Obama and Netanyahu have deeply divergent views of the urgency of the nuclear threat, and how best to stop Iran from building nuclear warheads and the missiles to deliver them. Now we are rapidly approaching the end game with the P5+1 talks with Iran. It is crunch time, and Netanyahu is worried that Obama is not worried enough. The Israeli premier is concerned that the President is too willing to make too many concessions to Iran, concessions that could make it easier for Iran to quickly build The Bomb.
Many issues were touched on in Wednesday's Oval Office meeting. But none so important as the Iran issue.
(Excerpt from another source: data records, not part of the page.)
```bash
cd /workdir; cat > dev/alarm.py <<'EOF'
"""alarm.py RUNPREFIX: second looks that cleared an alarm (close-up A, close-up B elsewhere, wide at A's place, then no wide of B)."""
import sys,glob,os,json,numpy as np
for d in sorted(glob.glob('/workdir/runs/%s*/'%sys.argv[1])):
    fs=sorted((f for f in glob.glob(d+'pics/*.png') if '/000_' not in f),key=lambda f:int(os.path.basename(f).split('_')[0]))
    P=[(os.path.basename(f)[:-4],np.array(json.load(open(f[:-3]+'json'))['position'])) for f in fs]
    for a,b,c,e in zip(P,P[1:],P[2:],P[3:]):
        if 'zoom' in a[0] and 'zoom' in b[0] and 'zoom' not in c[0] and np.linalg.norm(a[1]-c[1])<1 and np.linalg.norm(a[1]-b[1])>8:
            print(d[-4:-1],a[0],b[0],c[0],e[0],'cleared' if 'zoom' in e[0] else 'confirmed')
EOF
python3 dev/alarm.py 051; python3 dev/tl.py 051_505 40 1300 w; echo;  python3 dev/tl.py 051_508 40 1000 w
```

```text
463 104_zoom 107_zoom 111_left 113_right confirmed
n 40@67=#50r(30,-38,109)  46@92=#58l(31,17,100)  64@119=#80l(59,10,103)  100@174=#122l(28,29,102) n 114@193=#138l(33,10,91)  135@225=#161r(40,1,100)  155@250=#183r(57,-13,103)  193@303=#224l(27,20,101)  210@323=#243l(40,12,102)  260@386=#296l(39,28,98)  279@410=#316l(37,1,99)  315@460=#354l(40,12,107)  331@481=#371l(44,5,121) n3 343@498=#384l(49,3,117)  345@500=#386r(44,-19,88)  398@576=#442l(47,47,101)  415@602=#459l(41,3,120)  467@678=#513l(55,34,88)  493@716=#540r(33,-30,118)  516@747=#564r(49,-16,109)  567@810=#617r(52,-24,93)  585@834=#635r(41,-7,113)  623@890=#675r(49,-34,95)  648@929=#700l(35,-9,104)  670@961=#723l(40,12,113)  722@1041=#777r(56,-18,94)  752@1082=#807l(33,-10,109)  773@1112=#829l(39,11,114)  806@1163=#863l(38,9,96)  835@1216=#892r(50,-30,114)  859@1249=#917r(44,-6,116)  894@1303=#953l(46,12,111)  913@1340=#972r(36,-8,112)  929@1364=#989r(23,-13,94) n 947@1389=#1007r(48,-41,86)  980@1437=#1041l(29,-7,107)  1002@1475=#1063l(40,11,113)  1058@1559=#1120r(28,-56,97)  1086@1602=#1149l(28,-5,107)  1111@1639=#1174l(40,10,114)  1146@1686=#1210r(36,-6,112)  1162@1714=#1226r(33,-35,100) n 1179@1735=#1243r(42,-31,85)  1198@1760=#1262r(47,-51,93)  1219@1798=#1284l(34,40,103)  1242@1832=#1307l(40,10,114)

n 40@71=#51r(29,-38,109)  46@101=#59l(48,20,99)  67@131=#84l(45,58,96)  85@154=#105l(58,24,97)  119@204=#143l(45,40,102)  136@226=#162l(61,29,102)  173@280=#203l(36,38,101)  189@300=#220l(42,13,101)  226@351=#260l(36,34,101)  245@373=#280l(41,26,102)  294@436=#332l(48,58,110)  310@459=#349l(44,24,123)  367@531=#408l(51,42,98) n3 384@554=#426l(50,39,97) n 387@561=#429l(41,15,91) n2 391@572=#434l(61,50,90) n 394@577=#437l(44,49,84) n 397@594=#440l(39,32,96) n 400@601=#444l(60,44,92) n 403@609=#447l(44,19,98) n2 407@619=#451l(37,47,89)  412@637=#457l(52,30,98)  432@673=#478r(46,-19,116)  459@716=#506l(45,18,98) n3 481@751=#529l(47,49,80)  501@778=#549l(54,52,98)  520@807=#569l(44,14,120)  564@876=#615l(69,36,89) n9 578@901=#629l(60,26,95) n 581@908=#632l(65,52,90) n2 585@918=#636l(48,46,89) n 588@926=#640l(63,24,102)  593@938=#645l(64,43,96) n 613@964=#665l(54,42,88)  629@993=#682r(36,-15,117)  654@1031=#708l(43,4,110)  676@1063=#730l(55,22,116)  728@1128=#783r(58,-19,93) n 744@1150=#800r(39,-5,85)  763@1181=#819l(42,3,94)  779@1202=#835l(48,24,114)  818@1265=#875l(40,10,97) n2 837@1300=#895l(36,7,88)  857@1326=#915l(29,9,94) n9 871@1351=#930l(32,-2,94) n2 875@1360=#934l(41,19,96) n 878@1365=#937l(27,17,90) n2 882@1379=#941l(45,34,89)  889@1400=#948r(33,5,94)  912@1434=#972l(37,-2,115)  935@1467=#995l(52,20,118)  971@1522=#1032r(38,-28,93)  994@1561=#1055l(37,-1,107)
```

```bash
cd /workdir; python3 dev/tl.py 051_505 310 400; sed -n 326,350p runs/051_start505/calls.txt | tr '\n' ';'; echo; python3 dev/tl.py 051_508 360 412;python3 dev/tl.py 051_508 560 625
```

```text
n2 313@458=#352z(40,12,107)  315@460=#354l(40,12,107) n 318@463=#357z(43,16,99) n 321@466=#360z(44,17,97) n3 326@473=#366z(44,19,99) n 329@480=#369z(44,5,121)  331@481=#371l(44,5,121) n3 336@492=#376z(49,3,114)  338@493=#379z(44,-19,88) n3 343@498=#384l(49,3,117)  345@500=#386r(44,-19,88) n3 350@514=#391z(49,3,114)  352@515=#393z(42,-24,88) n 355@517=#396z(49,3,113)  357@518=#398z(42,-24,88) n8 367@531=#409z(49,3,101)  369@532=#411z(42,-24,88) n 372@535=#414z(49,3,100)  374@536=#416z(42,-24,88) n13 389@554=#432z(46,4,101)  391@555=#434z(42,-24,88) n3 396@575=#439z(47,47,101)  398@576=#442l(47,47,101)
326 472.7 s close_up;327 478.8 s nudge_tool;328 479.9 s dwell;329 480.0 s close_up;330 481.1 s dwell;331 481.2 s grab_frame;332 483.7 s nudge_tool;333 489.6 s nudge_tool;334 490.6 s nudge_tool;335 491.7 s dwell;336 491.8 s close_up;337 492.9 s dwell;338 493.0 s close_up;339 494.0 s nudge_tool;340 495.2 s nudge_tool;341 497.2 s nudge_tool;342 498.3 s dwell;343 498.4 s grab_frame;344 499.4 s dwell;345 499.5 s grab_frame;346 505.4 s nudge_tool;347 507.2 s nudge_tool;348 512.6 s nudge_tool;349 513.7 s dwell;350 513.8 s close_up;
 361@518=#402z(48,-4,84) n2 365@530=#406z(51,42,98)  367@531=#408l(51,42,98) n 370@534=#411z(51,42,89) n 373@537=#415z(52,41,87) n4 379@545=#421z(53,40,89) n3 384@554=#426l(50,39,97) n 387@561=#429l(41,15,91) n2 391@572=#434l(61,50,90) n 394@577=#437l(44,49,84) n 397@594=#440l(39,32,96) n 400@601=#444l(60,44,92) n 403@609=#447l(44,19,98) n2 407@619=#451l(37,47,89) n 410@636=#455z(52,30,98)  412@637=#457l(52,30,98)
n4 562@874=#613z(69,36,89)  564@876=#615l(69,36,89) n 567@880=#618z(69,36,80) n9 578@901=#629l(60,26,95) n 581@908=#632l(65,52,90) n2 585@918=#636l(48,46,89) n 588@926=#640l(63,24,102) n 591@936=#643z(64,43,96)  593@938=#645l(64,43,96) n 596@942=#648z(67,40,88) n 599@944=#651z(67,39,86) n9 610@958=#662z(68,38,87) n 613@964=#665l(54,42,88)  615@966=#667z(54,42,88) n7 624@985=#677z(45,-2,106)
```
Here's a sampling of the coverage from major media outlets:
(Reuters) - Israeli Prime Minister Benjamin Netanyahu bluntly told U.S. President Barack Obama on Wednesday that he must make sure that any final nuclear deal with Iran does not leave it at the “threshold" of being able to develop nuclear weapons.
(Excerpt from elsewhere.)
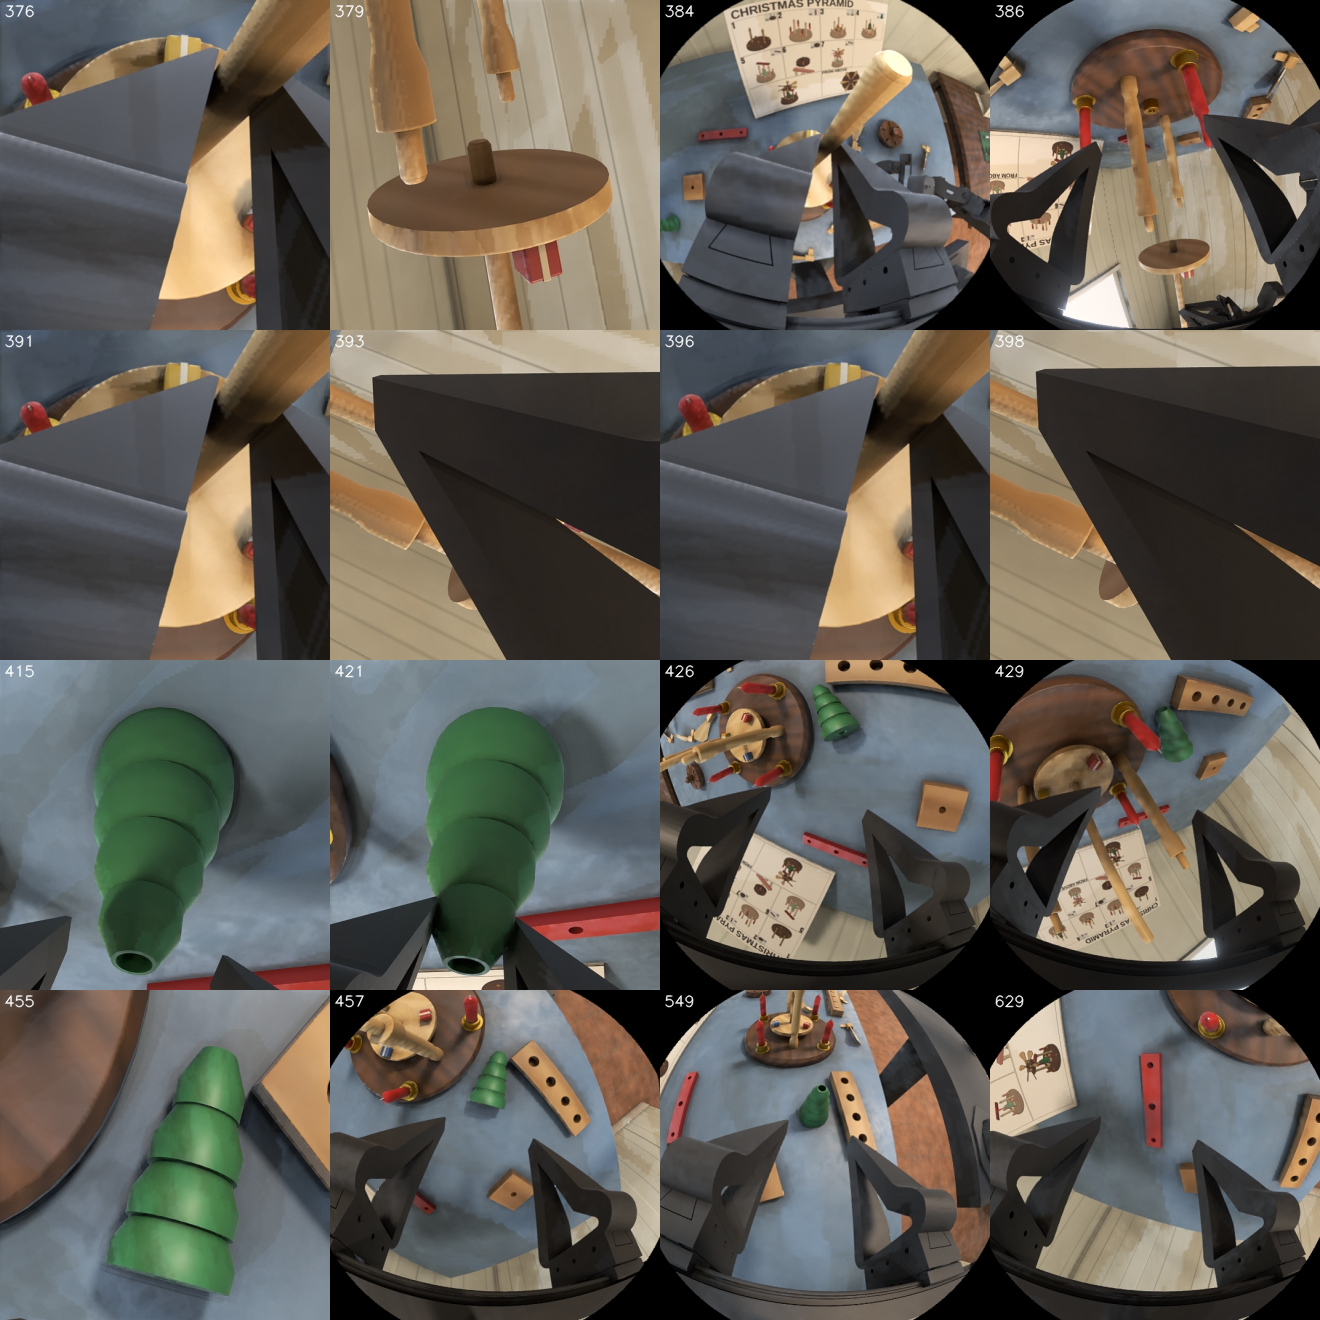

Even as Netanyahu pressed Obama over Iran in White House talks, the president urged the Israeli leader to help find ways to prevent Palestinian civilian casualties like those inflicted in the recent Gaza war between Israel and Hamas militants.
Netanyahu's visit was clouded by word of Israel's approval of the planned construction of more than 2,600 settler homes in mostly Arab East Jerusalem.
The White House said the matter came up in the leaders' closed-door talks and warned that it would draw international condemnation, "poison the atmosphere" with the Palestinians as well as Arab governments and call into question Israel's commitment to peace.
Meeting for the first time in eight months, the two leaders, who have a history of strained relations, avoided any direct verbal clash during a brief press appearance and even seemed in sync over the fight against Islamic State militants.
But they were unable to hide their differences on some of the issues that have stoked tension between them.
Underscoring Israeli misgivings at a critical juncture in nuclear talks between Iran and world powers, Netanyahu made clear that he remains at odds with Obama about the course of international negotiations with Israel’s regional arch-foe.
"As you know, Mr. President, Iran seeks a deal that would lift the tough sanctions that you worked so hard to put in place and leave it as a threshold nuclear power," Netanyahu said. "I firmly hope under your leadership that would not happen."
The crux of the U.S.-Israeli disagreement is that Netanyahu wants Tehran completely stripped of its nuclear capability, while Obama has suggested he is open to Iran continuing to enrich uranium on a limited basis for civilian purposes.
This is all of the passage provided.